2nd police official quits in phone-hacking scandal

? Scotland Yard’s assistant commissioner resigned Monday, a day after his boss also quit, and fresh investigations of possible police wrongdoing were launched in the phone hacking scandal that has spread from Rupert Murdoch’s media empire to the British prime minister’s office.

Prime Minister David Cameron called an emergency session of Parliament on the scandal and cut short his visit to Africa to try to contain the widening crisis. Lawmakers today are to question Murdoch, his son James and Rebekah Brooks, the former chief executive of Murdoch’s U.K. newspaper arm.

In a further twist, a former News of the World reporter Sean Hoare, who helped blow the whistle on the scandal, was found dead Monday in his home, but it was not believed to be suspicious.

Murdoch shut down the News of the World tabloid after it was accused of hacking into the voice mail of celebrities, politicians, other journalists and even murder victims.

The crisis has roiled the upper ranks of Britain’s police, with Monday’s resignation of Assistant Commissioner John Yates — Scotland Yard’s top anti-terrorist officer — following that on Sunday of police chief Paul Stephenson over their links to Neil Wallis, an arrested former executive from Murdoch’s shuttered News of the World tabloid whom police had employed as a media consultant.

The government quickly announced an inquiry into police-media relations and possible corruption.

Home Secretary Theresa May said people were naturally asking “who polices the police,” and announced an inquiry into “instances of undue influence, inappropriate contractual arrangements and other abuses of power in police relationships with the media and other parties.”
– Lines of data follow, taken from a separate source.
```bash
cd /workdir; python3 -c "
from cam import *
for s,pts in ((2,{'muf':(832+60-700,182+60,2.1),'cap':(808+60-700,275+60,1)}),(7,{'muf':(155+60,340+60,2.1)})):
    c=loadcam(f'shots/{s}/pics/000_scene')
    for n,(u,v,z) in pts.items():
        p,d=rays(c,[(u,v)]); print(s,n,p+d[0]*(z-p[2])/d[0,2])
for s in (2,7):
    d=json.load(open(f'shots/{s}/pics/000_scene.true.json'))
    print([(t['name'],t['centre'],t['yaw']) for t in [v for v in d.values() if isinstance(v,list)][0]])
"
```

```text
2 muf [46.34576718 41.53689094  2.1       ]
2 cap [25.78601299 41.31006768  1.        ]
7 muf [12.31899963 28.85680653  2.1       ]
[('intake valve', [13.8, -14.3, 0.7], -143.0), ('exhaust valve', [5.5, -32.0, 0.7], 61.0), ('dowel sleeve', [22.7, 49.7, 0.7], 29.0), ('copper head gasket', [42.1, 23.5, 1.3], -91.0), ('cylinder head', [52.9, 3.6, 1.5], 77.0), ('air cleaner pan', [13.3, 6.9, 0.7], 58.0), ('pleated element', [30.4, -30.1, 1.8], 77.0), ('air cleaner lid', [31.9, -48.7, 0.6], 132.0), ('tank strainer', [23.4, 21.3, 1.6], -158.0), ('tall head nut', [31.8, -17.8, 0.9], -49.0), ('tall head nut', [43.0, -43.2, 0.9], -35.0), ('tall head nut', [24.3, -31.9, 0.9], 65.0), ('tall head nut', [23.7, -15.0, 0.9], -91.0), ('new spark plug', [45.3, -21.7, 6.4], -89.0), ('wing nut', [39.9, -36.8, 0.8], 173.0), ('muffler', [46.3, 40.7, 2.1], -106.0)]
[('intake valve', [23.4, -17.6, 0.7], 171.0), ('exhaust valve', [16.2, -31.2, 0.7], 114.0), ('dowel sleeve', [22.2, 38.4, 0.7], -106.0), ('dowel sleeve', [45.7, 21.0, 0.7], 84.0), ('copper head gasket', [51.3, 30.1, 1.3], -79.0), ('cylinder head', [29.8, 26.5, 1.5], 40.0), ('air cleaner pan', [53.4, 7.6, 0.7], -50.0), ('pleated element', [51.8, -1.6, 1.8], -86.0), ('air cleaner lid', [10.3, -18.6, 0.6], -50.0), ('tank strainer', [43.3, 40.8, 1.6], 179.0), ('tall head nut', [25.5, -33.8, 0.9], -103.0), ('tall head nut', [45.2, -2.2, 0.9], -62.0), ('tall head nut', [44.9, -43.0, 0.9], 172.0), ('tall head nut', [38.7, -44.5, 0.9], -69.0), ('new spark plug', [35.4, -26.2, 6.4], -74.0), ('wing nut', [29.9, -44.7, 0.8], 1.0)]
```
The Independent Police Complaints Commission also said it was looking into the claims, including one that Yates inappropriately helped get a job for Wallis’ daughter. Wallis, former executive editor of News of the World, was arrested on suspicion of conspiring to intercept communications.

Yates said he had done nothing wrong.

“I have acted with complete integrity,” he said. “My conscience is clear.”

In another development, police confirmed that a second former News of the World employee was employed by Scotland Yard. Alex Marunchak had been employed as a Ukrainian language interpreter with access to highly sensitive police information between 1980 and 2000, the Metropolitan Police said.

Scotland Yard said it recognized “that this may cause concern and that some professions may be incompatible with the role of an interpreter,” adding that the matter will be looked into.

The prime minister is under heavy pressure after the resignations of Stephenson and Yates, and Sunday’s arrest of Brooks — a friend and neighbor whom he has met at least six times since entering office 14 months ago — on suspicion of hacking into the cellphones of newsmakers and bribing police for information.

Cameron’s critics grew louder in London as he visited South Africa on a two-day visit to the continent already cut short by the crisis. He dropped stops in Rwanda and South Sudan as his government faces growing questions about its cozy relationship with Murdoch’s media empire during a scandal that has taken down top police and media figures with breathtaking speed.

Parliament was to break for the summer today after lawmakers grilled Murdoch, his son James and Brooks, in a highly anticipated public airing about the scandal. Cameron, however, said lawmakers should reconvene Wednesday “so I can make a further statement.”